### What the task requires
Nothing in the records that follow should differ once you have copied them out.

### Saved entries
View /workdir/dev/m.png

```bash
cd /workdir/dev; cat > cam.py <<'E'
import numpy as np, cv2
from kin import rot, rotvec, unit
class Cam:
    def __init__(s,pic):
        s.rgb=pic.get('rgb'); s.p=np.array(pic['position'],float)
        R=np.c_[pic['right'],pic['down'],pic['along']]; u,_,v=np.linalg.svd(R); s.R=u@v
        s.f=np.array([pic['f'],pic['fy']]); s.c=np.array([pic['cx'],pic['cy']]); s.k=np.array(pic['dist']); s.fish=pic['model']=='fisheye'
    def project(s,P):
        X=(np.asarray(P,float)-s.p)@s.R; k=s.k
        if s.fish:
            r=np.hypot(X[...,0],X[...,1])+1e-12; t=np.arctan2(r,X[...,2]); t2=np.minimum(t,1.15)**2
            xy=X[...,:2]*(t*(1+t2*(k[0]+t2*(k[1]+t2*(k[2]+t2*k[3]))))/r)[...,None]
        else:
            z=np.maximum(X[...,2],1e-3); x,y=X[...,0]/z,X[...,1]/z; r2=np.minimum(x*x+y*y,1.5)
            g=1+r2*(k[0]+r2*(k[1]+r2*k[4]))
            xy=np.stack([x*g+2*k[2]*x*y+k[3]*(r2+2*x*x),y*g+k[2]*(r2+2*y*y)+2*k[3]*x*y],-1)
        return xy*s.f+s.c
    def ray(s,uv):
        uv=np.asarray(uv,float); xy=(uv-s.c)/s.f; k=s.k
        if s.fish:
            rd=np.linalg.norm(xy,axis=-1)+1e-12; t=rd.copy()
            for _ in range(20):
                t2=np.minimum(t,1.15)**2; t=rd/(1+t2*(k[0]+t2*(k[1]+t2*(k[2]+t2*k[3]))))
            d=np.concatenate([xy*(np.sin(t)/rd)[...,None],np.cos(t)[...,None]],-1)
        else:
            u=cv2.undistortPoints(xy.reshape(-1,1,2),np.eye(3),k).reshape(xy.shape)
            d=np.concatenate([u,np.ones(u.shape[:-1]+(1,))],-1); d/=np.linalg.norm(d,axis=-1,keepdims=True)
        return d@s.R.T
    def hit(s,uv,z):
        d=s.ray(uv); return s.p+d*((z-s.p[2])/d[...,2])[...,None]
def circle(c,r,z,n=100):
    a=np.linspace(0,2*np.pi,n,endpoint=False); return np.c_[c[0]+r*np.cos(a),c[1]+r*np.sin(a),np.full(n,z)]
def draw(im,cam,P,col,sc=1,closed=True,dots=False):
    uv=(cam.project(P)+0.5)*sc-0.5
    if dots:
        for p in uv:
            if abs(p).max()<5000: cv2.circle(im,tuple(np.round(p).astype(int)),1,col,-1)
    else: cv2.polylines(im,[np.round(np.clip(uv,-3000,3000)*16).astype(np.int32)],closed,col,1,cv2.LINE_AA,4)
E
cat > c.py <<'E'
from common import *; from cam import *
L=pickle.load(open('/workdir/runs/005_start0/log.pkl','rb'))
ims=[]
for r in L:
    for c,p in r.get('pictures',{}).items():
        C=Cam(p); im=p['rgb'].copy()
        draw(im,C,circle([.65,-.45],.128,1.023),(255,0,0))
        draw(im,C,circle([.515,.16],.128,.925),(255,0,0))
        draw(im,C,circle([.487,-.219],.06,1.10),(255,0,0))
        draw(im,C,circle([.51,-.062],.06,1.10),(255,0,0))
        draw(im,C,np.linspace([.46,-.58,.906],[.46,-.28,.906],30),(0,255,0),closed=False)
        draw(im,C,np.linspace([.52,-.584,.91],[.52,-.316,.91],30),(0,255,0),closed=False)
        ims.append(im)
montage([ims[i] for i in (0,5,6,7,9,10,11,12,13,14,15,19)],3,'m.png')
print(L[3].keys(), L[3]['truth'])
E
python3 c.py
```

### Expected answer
View /workdir/dev/m.png

```bash
cd /workdir/dev; cat > cam.py <<'E'
import numpy as np, cv2
from kin import rot, rotvec, unit
class Cam:
    def __init__(s,pic):
        s.rgb=pic.get('rgb'); s.p=np.array(pic['position'],float)
        R=np.c_[pic['right'],pic['down'],pic['along']]; u,_,v=np.linalg.svd(R); s.R=u@v
        s.f=np.array([pic['f'],pic['fy']]); s.c=np.array([pic['cx'],pic['cy']]); s.k=np.array(pic['dist']); s.fish=pic['model']=='fisheye'
    def project(s,P):
        X=(np.asarray(P,float)-s.p)@s.R; k=s.k
        if s.fish:
            r=np.hypot(X[...,0],X[...,1])+1e-12; t=np.arctan2(r,X[...,2]); t2=np.minimum(t,1.15)**2
            xy=X[...,:2]*(t*(1+t2*(k[0]+t2*(k[1]+t2*(k[2]+t2*k[3]))))/r)[...,None]
        else:
            z=np.maximum(X[...,2],1e-3); x,y=X[...,0]/z,X[...,1]/z; r2=np.minimum(x*x+y*y,1.5)
            g=1+r2*(k[0]+r2*(k[1]+r2*k[4]))
            xy=np.stack([x*g+2*k[2]*x*y+k[3]*(r2+2*x*x),y*g+k[2]*(r2+2*y*y)+2*k[3]*x*y],-1)
        return xy*s.f+s.c
    def ray(s,uv):
        uv=np.asarray(uv,float); xy=(uv-s.c)/s.f; k=s.k
        if s.fish:
            rd=np.linalg.norm(xy,axis=-1)+1e-12; t=rd.copy()
            for _ in range(20):
                t2=np.minimum(t,1.15)**2; t=rd/(1+t2*(k[0]+t2*(k[1]+t2*(k[2]+t2*k[3]))))
            d=np.concatenate([xy*(np.sin(t)/rd)[...,None],np.cos(t)[...,None]],-1)
        else:
            u=cv2.undistortPoints(xy.reshape(-1,1,2),np.eye(3),k).reshape(xy.shape)
            d=np.concatenate([u,np.ones(u.shape[:-1]+(1,))],-1); d/=np.linalg.norm(d,axis=-1,keepdims=True)
        return d@s.R.T
    def hit(s,uv,z):
        d=s.ray(uv); return s.p+d*((z-s.p[2])/d[...,2])[...,None]
def circle(c,r,z,n=100):
    a=np.linspace(0,2*np.pi,n,endpoint=False); return np.c_[c[0]+r*np.cos(a),c[1]+r*np.sin(a),np.full(n,z)]
def draw(im,cam,P,col,sc=1,closed=True,dots=False):
    uv=(cam.project(P)+0.5)*sc-0.5
    if dots:
        for p in uv:
            if abs(p).max()<5000: cv2.circle(im,tuple(np.round(p).astype(int)),1,col,-1)
    else: cv2.polylines(im,[np.round(np.clip(uv,-3000,3000)*16).astype(np.int32)],closed,col,1,cv2.LINE_AA,4)
E
cat > c.py <<'E'
from common import *; from cam import *
L=pickle.load(open('/workdir/runs/005_start0/log.pkl','rb'))
ims=[]
for r in L:
    for c,p in r.get('pictures',{}).items():
        C=Cam(p); im=p['rgb'].copy()
        draw(im,C,circle([.65,-.45],.128,1.023),(255,0,0))
        draw(im,C,circle([.515,.16],.128,.925),(255,0,0))
        draw(im,C,circle([.487,-.219],.06,1.10),(255,0,0))
        draw(im,C,circle([.51,-.062],.06,1.10),(255,0,0))
        draw(im,C,np.linspace([.46,-.58,.906],[.46,-.28,.906],30),(0,255,0),closed=False)
        draw(im,C,np.linspace([.52,-.584,.91],[.52,-.316,.91],30),(0,255,0),closed=False)
        ims.append(im)
montage([ims[i] for i in (0,5,6,7,9,10,11,12,13,14,15,19)],3,'m.png')
print(L[3].keys(), L[3]['truth'])
E
python3 c.py
```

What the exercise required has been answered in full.